Thursday, July 24, 2008

Poco a Poco

One of my favorite Spanish phrases is "poco a poco", meaning "little by little".

In our family, we are seeing this phrase played out in real life. Benjamin is taking swimming lessons, and Jonathan has been walking for about a month.

With both of these new adventures, we are witnessing gradual progress, celebrated every step of the way. Our sons receive praise and encouragement for doing what they can do when they can do it. They are thrilled with the joy of accomplishment every time they stretch their ability a little bit further. And each success breeds the confidence and daring required to push further still, and accomplish a little more.

There's no rush, no pressure, no stress. No comparisons to others, no disappointment with how long these things take. No foot-tapping, clock-watching, or throat-clearing. No sighs or eye rolls. No frowns over the imperfect, partial steps taken in the process of getting to the goal. No despair over the occasional step backward.

We know that one day we will have two boys who walk, run, climb, jump, and swim like anyone else who has the ability to do these things.

Overnight mastery is the last thing we would ever expect. At the same time, the last thing we would ever accept would be no progress at all. We never expected these changes to happen suddenly, quickly, or at our convenience. But, we did, and do, expect them to happen. A child who is not growing or developing is taken to a doctor to figure out what's wrong.

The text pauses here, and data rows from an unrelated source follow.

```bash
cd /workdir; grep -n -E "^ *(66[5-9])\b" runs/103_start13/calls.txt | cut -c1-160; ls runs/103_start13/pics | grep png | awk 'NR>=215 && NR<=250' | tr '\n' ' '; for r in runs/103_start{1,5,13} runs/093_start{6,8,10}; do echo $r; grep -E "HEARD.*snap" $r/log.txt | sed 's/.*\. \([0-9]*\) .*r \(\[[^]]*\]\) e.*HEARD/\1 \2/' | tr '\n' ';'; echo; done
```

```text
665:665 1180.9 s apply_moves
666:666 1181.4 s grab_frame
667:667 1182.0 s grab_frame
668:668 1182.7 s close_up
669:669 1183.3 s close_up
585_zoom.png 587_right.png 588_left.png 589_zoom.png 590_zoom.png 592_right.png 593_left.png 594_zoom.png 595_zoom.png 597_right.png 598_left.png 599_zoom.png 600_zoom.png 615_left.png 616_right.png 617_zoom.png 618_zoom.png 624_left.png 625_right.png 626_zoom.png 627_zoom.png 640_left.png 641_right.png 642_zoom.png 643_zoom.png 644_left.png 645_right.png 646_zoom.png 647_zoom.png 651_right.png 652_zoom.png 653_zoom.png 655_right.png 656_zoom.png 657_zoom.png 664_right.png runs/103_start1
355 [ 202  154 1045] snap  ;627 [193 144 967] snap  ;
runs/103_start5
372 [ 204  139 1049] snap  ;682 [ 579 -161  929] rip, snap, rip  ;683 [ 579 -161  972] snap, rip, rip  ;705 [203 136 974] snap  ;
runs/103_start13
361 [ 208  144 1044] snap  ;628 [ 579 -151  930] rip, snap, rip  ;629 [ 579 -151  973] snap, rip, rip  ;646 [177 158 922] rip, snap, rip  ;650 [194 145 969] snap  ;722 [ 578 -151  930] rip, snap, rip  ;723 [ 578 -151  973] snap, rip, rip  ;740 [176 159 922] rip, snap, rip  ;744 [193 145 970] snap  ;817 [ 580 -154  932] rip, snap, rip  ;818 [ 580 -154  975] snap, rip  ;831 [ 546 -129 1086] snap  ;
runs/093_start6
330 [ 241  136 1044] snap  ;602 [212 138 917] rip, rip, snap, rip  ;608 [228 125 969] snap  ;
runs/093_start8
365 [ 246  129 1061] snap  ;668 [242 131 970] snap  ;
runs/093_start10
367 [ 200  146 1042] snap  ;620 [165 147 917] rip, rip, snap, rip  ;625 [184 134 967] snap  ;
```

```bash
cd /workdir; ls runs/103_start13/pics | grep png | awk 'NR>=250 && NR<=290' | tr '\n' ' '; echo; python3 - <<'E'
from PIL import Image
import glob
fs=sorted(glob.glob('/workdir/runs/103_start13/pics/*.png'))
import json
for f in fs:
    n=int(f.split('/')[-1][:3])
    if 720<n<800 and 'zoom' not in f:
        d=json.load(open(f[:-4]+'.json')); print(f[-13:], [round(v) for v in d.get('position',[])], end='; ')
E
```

A parent who is impatient with a child's development is seen as unreasonable, if not abusive. A parent who is unconcerned about, or unaware of, delays in development is seen as neglectful.

Either extreme presents danger to a child, and exposes a misguided attitude on the part of a parent.

While it's easy to see these dangers in the upbringing of our children, it's not always easy to remember them in a spiritual context. Christians commonly refer to a newly baptized believer as a "babe in Christ". But, do we take into account the full meaning of that expression?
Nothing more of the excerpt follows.